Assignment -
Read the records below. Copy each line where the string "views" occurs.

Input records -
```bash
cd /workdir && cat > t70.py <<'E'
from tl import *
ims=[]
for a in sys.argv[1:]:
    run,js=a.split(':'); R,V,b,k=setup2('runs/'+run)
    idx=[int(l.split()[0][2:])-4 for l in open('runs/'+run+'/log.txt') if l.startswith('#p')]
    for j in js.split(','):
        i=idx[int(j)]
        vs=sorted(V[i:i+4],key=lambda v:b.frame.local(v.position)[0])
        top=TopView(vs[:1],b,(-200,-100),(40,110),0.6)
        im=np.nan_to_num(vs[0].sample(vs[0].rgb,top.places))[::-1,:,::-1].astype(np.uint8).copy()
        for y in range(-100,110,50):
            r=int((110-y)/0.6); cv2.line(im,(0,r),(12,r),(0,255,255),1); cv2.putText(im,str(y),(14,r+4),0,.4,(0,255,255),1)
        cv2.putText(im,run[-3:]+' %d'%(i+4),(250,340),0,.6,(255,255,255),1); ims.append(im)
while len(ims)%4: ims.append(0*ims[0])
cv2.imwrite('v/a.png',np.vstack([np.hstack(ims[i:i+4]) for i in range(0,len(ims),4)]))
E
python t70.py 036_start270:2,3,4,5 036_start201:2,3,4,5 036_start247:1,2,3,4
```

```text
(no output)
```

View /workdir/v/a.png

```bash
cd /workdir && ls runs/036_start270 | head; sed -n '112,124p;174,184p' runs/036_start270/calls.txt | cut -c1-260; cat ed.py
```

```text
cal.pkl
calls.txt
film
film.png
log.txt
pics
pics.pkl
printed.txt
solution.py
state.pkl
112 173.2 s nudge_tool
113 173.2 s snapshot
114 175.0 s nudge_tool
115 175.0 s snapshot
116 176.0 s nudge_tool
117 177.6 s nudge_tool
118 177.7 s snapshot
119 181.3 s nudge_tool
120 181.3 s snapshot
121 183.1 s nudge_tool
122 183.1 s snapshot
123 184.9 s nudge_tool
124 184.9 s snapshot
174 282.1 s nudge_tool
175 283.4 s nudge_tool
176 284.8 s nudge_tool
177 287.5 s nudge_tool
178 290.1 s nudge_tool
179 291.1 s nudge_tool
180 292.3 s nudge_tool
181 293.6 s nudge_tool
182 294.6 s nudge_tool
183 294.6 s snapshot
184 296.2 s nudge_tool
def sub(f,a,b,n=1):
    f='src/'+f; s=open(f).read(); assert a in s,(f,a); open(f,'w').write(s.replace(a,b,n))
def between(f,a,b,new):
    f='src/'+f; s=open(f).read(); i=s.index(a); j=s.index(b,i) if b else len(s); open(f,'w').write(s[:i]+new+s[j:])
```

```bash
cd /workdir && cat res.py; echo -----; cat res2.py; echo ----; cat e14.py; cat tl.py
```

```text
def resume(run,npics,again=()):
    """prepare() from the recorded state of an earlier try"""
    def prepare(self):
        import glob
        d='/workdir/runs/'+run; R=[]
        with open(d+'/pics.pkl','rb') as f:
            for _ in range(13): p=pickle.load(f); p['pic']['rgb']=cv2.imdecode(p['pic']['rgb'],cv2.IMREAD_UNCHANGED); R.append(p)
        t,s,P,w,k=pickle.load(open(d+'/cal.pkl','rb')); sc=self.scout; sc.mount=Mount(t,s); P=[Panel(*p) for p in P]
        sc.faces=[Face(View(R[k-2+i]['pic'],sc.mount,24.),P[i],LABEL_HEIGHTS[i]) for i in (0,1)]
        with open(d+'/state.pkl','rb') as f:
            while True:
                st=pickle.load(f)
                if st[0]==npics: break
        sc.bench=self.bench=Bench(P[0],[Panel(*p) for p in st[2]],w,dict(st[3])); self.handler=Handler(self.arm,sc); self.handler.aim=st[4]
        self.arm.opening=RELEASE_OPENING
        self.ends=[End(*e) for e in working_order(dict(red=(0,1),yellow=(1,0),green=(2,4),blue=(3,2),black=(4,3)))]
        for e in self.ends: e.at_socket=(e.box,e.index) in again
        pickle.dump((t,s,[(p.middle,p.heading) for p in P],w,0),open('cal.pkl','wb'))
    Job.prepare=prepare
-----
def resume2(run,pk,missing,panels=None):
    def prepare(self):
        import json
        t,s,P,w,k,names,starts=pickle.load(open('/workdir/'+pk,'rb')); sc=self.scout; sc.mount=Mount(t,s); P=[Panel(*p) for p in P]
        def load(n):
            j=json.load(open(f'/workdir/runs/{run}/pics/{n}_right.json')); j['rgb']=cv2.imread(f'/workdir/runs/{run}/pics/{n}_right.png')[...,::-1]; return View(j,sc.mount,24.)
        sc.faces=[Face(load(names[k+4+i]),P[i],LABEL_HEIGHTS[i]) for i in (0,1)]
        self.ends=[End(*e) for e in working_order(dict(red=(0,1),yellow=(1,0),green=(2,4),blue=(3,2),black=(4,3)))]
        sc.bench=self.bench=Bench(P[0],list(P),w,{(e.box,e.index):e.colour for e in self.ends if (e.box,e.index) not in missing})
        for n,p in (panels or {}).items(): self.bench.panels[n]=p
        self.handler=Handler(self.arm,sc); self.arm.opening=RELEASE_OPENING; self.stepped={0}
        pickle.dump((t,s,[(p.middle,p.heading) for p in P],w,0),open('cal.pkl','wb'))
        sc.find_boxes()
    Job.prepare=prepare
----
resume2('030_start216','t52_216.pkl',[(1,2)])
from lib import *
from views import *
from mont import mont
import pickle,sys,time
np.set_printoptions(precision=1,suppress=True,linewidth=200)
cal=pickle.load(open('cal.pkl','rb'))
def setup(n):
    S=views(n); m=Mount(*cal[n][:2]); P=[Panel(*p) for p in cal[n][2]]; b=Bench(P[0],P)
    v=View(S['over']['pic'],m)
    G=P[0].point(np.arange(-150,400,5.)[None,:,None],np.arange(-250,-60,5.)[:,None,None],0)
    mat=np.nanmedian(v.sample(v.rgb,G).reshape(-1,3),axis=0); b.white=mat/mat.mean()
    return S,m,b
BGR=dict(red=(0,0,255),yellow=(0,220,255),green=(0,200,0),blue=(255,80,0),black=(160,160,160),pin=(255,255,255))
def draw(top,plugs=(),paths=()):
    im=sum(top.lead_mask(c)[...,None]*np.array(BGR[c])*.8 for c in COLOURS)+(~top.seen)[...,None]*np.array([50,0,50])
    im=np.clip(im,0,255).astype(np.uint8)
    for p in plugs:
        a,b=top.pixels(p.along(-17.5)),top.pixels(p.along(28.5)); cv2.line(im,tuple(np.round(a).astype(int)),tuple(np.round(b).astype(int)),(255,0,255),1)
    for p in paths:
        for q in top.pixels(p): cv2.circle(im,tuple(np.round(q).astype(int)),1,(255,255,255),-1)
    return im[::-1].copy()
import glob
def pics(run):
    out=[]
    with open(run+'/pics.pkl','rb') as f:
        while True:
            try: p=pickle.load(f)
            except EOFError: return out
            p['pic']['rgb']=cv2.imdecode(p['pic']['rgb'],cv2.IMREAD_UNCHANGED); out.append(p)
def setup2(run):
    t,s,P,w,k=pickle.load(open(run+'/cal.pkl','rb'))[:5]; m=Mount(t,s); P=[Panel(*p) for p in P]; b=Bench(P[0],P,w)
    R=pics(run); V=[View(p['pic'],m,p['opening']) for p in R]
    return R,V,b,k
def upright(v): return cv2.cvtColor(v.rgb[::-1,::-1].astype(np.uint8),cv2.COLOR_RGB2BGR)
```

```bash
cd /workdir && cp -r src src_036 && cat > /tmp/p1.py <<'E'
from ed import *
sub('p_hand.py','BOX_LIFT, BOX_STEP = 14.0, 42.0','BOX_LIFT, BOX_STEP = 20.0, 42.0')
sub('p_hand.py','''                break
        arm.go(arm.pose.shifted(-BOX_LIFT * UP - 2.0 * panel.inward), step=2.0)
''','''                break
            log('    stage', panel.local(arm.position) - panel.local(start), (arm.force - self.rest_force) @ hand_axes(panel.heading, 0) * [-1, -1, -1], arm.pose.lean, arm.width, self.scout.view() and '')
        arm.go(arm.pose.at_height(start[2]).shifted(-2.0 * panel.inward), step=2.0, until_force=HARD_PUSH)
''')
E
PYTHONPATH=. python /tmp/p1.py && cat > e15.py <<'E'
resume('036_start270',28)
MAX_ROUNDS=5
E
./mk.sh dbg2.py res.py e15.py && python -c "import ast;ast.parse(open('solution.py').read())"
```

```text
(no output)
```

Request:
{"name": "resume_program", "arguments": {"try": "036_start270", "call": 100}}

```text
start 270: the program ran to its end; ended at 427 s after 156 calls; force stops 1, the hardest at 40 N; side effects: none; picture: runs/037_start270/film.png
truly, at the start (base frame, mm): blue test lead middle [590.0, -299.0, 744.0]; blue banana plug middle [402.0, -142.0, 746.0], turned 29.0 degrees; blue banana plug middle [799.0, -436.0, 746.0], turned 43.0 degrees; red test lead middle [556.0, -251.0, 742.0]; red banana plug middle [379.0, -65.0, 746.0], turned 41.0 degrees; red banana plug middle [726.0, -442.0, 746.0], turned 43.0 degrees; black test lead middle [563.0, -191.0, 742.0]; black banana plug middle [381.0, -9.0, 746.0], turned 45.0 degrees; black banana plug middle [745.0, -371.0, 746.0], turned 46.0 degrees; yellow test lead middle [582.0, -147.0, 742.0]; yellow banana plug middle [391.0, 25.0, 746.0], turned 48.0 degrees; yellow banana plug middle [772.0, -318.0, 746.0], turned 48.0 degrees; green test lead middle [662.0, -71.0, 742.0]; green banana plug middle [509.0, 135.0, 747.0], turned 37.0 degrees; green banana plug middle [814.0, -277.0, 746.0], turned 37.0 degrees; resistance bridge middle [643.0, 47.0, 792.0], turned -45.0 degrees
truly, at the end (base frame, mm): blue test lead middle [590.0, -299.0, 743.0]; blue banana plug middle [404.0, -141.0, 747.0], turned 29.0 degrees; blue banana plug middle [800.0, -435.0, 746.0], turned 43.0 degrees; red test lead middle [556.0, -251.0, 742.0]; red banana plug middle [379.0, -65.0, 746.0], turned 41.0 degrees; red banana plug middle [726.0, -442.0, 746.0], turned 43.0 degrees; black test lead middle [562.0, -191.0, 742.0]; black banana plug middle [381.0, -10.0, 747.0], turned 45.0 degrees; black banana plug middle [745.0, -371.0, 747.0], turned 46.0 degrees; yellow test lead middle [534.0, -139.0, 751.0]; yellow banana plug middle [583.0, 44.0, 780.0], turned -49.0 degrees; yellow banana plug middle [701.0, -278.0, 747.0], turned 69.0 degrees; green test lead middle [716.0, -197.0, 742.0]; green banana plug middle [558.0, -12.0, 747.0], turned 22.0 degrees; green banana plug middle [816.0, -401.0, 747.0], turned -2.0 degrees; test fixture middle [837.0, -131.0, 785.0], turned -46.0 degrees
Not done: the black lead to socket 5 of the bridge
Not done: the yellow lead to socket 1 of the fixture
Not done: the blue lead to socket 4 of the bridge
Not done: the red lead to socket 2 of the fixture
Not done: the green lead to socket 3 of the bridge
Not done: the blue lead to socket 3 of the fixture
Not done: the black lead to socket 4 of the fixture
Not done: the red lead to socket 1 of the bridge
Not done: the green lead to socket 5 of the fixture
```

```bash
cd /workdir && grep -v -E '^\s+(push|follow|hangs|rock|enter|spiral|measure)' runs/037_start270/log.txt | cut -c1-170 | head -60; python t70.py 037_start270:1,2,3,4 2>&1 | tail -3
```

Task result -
from views import *
    S=views(n); m=Mount(*cal[n][:2]); P=[Panel(*p) for p in cal[n][2]]; b=Bench(P[0],P)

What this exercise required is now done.